Stiller is at the center as a driven, energetic guy who works as a manager at Costco, a job that he loves but that the movie wants us to see as ridiculous. But what is so ridiculous about working at Costco? That’s a good American business. And what is so terrible about a guy, working at Costco, liking his job and feeling OK about himself? There’s an air of condescension about "The Watch," an unconscious assumption of superiority that is very Hollywood and in the worst way.
When a Costco night watchman is murdered at the store one night under very strange circumstances — he is skinned alive — Evan (Stiller) gets the idea to start a neighborhood watch. He gets three volunteers: Hill, playing a mama’s boy prone to violence; Richard Ayoade, as an Englishman who just wants to meet girls; and Vaughn, playing what he usually plays, a fellow who talks a lot, thinks he’s smarter than he is, and just wants to have a good time.

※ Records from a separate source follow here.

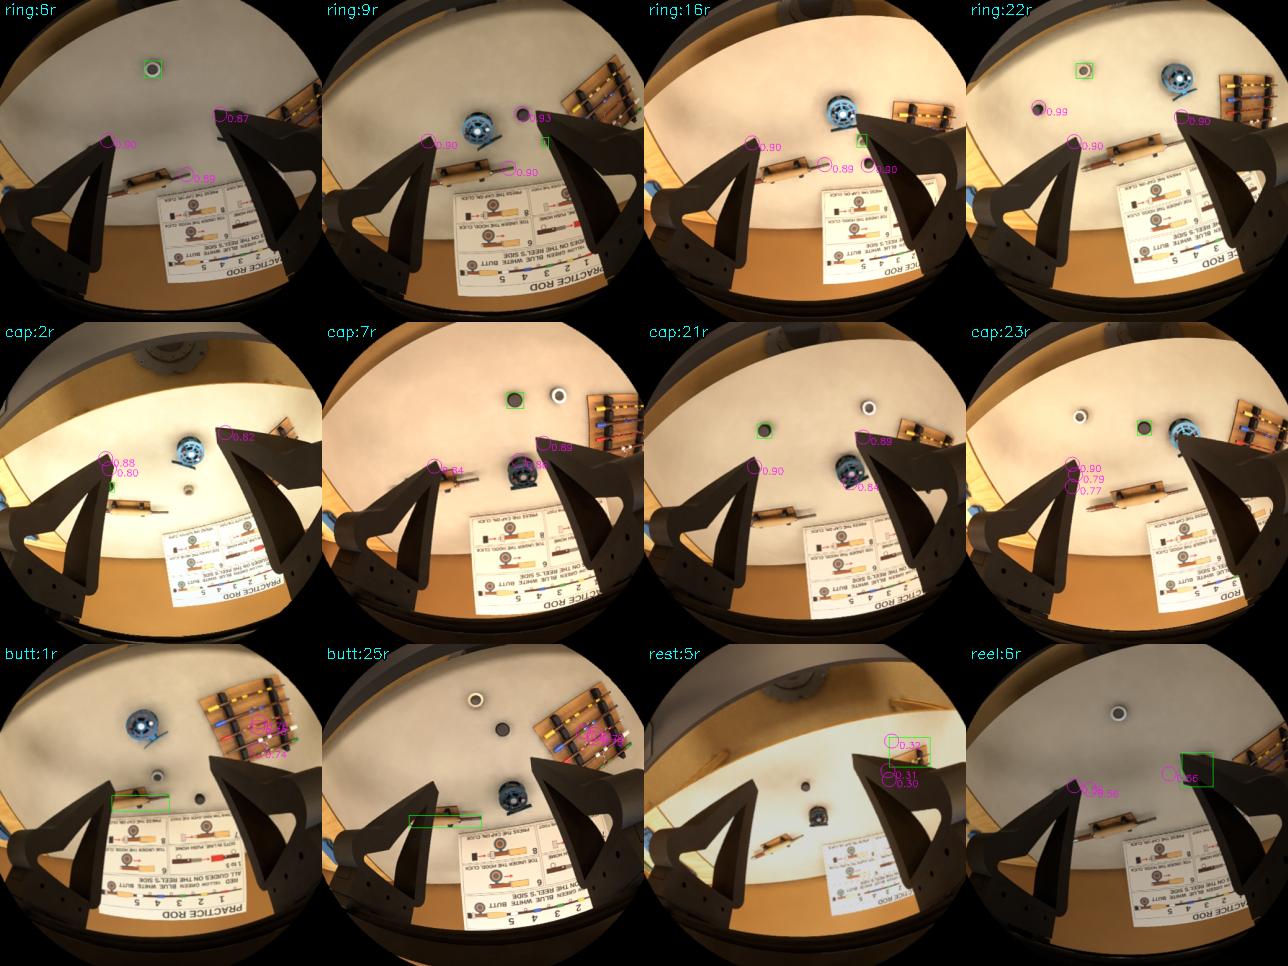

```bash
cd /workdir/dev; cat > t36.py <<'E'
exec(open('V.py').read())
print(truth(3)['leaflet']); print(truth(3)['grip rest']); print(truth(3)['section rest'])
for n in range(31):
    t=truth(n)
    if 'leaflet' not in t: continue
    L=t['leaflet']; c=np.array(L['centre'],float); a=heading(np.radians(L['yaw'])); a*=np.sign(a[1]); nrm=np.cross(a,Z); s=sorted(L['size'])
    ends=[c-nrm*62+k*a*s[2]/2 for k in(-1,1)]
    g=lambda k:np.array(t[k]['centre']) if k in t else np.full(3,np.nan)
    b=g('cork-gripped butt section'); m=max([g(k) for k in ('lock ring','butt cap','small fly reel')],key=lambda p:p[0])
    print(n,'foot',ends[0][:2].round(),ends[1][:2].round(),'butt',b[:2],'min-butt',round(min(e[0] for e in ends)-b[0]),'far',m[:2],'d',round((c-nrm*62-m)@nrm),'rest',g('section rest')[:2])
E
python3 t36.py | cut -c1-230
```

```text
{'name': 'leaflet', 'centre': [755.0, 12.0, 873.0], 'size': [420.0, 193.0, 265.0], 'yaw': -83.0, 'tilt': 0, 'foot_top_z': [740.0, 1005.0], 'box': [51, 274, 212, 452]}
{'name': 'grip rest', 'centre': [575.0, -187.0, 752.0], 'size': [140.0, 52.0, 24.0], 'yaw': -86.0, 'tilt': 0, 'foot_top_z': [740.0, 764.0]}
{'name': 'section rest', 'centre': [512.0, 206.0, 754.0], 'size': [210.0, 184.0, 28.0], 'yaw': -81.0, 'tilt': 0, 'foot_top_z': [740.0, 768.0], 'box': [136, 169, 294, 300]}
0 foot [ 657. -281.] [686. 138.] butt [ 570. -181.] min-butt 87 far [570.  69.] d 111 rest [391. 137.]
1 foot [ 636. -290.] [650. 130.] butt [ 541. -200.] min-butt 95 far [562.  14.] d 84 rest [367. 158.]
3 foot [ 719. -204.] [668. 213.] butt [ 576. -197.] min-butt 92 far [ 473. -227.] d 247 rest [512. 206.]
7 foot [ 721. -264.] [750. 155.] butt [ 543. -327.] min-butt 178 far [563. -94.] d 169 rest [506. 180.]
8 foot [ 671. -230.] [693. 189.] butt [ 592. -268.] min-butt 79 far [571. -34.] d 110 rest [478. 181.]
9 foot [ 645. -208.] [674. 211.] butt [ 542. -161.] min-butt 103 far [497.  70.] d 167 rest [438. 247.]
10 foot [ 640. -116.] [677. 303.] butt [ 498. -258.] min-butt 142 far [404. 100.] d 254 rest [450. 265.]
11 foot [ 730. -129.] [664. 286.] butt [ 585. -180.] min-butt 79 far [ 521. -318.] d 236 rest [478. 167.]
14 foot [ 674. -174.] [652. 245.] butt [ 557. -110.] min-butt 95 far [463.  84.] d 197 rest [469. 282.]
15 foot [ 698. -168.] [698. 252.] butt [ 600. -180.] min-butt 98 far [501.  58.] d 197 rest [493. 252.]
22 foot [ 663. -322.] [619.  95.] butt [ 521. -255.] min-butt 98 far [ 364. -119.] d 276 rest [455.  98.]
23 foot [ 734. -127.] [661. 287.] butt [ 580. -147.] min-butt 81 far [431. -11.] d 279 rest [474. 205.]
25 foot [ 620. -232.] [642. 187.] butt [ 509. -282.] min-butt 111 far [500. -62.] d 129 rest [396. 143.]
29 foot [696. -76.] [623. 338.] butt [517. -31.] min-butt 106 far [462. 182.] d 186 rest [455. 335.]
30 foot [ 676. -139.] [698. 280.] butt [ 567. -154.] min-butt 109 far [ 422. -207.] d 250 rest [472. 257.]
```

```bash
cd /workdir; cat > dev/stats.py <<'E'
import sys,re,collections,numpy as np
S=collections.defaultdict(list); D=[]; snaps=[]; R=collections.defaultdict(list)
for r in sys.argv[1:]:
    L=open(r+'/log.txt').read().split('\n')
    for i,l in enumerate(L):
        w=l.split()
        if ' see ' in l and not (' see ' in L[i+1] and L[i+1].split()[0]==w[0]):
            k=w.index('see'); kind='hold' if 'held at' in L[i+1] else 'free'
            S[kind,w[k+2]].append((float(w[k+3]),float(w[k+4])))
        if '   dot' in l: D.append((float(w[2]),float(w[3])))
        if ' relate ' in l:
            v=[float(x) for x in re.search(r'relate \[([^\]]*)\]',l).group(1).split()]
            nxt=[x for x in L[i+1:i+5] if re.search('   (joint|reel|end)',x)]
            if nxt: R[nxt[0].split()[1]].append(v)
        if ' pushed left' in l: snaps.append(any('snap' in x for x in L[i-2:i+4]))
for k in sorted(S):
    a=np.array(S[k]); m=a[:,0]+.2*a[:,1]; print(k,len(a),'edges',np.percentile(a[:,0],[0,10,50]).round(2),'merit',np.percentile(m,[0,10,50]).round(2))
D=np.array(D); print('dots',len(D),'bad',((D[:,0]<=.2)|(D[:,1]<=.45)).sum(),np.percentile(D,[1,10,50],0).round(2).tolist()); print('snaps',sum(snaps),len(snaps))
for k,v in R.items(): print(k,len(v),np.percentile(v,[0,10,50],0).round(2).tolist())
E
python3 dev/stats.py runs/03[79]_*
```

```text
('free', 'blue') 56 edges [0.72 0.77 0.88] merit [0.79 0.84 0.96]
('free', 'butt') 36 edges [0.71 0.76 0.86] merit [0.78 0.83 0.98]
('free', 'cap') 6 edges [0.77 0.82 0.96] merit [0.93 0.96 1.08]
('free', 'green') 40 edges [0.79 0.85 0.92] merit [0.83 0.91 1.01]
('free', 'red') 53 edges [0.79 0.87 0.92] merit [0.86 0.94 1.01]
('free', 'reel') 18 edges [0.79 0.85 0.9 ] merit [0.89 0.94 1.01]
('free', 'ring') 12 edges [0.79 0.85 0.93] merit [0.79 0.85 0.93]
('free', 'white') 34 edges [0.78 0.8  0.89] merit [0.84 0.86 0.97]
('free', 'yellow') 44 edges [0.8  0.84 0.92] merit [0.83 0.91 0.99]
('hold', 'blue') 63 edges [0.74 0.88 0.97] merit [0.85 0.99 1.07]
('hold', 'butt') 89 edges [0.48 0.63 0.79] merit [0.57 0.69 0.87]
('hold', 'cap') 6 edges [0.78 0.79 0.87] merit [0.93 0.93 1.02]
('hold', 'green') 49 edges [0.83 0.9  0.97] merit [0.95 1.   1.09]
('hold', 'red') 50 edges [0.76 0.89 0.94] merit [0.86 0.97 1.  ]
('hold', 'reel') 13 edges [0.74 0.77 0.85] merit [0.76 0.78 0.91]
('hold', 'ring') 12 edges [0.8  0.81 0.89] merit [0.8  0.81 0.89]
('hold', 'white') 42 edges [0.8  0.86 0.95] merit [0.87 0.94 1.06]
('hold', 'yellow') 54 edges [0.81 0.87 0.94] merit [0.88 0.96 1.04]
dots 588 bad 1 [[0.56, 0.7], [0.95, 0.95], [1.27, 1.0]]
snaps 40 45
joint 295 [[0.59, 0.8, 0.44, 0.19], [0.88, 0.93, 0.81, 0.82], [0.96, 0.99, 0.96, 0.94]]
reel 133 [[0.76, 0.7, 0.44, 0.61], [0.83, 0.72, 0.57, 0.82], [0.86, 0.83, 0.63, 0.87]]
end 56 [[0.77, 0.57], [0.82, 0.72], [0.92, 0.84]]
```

Not surprisingly, Vaughn gets most of the laughs, and Stiller is relegated to playing straight man. But Stiller fares even worse, in that his character is written as a humorless, dour control freak. That’s a rather odd choice for a comedy.
Early in the film, the movie tips its hand as to what the neighborhood watch is up against, but the story takes its time getting where it’s going. In the meantime, there are many (mildly) comic detours, scene after scene of the men hanging out and talking or going about doing demented things. For example, they find a weapon that incinerates objects with a laser, and so they go around the neighborhood blowing up things for fun. If the idea at work here is that they’re idiots, we get the idea.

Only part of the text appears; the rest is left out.